The Unsettling Mystery of the Creepiest Channel on YouTube
On March 30, 2015, a user named “unfavorable semicircle” joined YouTube. Five days later, the user uploaded their first video, planting the seeds of an ongoing mystery.
Titled ♐230511, the four-second video has no audio, and contains just a static brown image with a tiny, blurry hole. Since then, unfavorable semicircle has uploaded around 72,000 videos to the channel, many carrying similar hallmarks as the first: very brief and often silent, though sometimes carrying a few tantalizing clues.
Until early February, unfavorable semicircle was uploading videos at a rate of just over one every 10 minutes. But since February 5, that rate has skyrocketed, increasing to something like three videos each minute—meaning that the channel will surpass 200,000 total videos by the end of March. (Update: YouTube suspended the account on Thursday for “multiple or severe violations of YouTube’s policy against spam, gaming, misleading content, or other Terms of Service violations.”)

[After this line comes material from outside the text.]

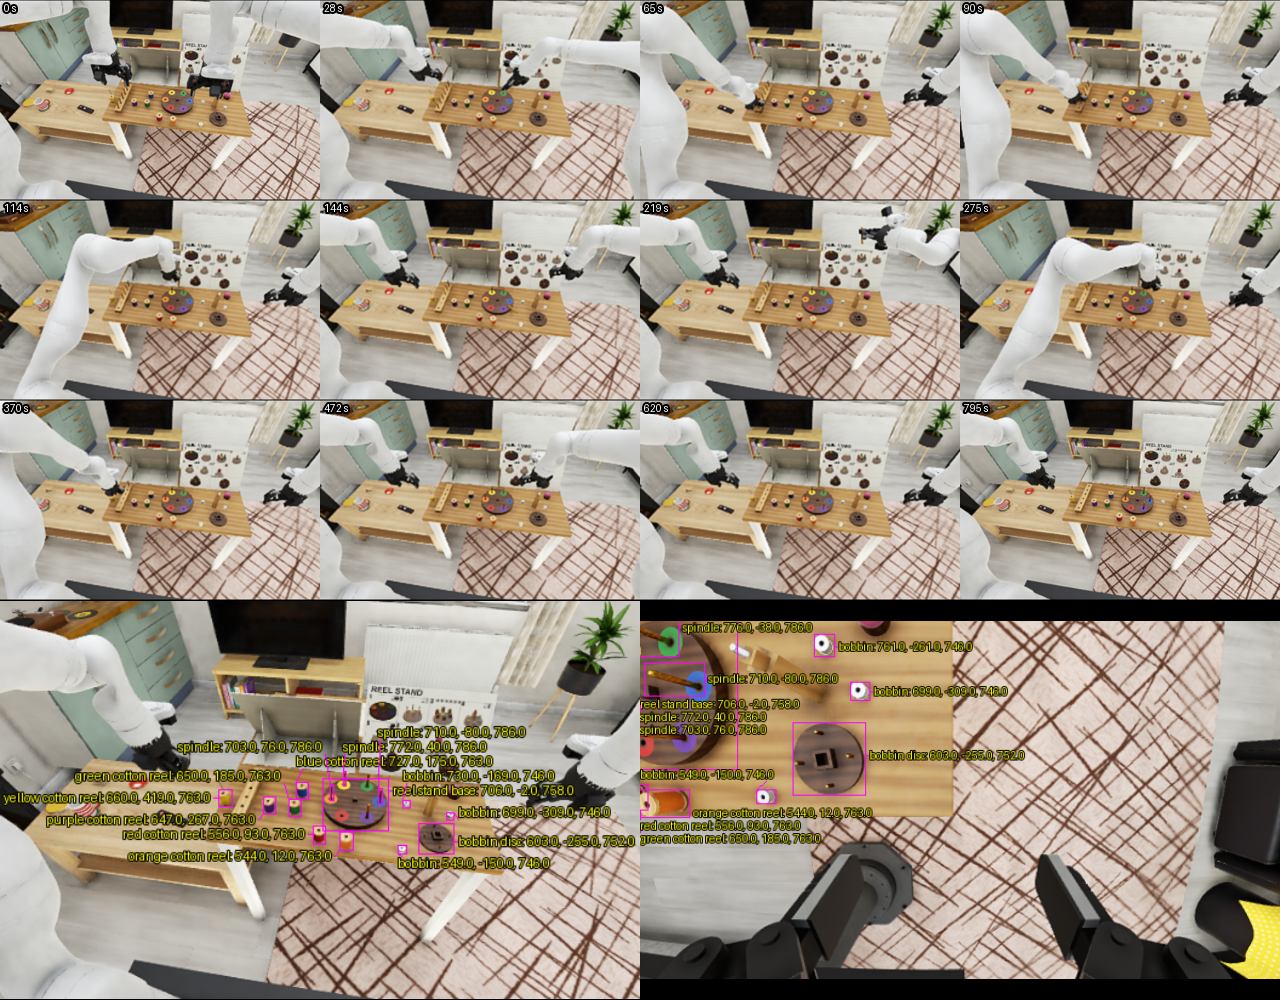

The channel might have lived on as yet another weird YouTube curiosity, not unlike Webdriver Torso, an account that was long a source of speculation for users but later revealed to be a channel YouTube used for testing. But encoded in thousands of unfavorable semicircle’s videos is The Voice: unmistakably that of a man, usually speaking a single letter or number, or speaking a string of letters and numbers, each with no apparent connection to each other. Probably first appearing around eight months ago, the voice seemingly comes from some far off digital dystopia, all-knowing but utterly opaque, almost vaguely fascistic. The overall effect, for even those who have seen hundreds of the videos, is disquieting.
“I too find the whole thing quite unsettling,” says Reddit user Jackalackadingdong, who, along with several others, is investigating the videos. “I felt really uneasy listening to this trying to pick out the sequence in the audio.”
The channel has picked up over 57,000 views since it launched, undoubtedly a large part coming from Redditors like Jackalackadingdong. Another Reddit user, KnotNotNaught, posted some of the earliest theories about the channel, noting several things: The average length of each of the videos is five seconds, and they adhere to a few naming conventions. The names of the first several thousand, for example, begin with a symbol (♐) followed by a seemingly random series of digits. Others have purely random names. The last 28,000 videos have started with “BRILL” and are numbered in ascending fashion.
While the vast majority of videos have been four- or five-second clips, there have been several anomalies. One is a 10-second jarring high-pitched squeal. Another video posted in early February contains blurry images coupled with unintelligible digital audio, somehow creating an effect more troubling than usual. Two days in particular were unlike any other: August 10 and 11, when several videos were posted with irregular visual and audio patterns. One was 11 hours of mostly silence. Another video features the voice reciting the alphabet.
Many Redditors think the key to decrypting the videos lies in two of them, titled ♐LOCK and ♐DELOCK. The first, ♐LOCK, was posted in July, while ♐DELOCK followed in December. They are of different lengths and feature different soundtracks, though, of the two, ♐DELOCK is probably the most intriguing, appearing first in a series of brief snippets in late December, before the full version was uploaded on December 28. The channel then went silent for a week. One Redditor compared the voice on ♐DELOCK to a “distant, echoed scream.”
Theories as to the origin of the videos range from the plausible to the absurd. Is it all a game used to recruit “agents for a super-intelligent AI computer that tries to take over the world?” Others have compared the videos to numbers stations. Still others have suggested that the channel is some kind of test, for either YouTube or a third-party user. But that theory doesn’t explain the anomalies, the videos that seem to appear at random and with no warning.
“What exactly does posting an 11 hour picture, as well as a 1 hour, 16 minute and 1 minute version of the exact same picture test?” Reddit user save_the_pigs says in a post. “There’s no audio to check, and if they were checking for the picture quality why make it 11 hours? Brill B is another example, what’s the point of the ‘1000’ description? How does adding a description in any way add to the test?”
A previous Reddit investigation did not turn up much, though that was just two months after unfavorable semicircle began posting, and thousands of videos ago. And if YouTube knows the origins of the channel, they aren’t saying. A spokesperson did not return requests for comment.
Redditors, meanwhile, are busy compiling their own database of the videos, to probe further for patterns. On Sunday, one user asked the group whether someone should tweet at the YouTube developers in hopes of getting an answer. But other users knocked down that idea, suggesting that the account might be suspended or deleted in response. If that happened, Redditors said, they may never know who or what was behind unfavorable semicircle.
“I wouldn’t want to take the risk,” one wrote.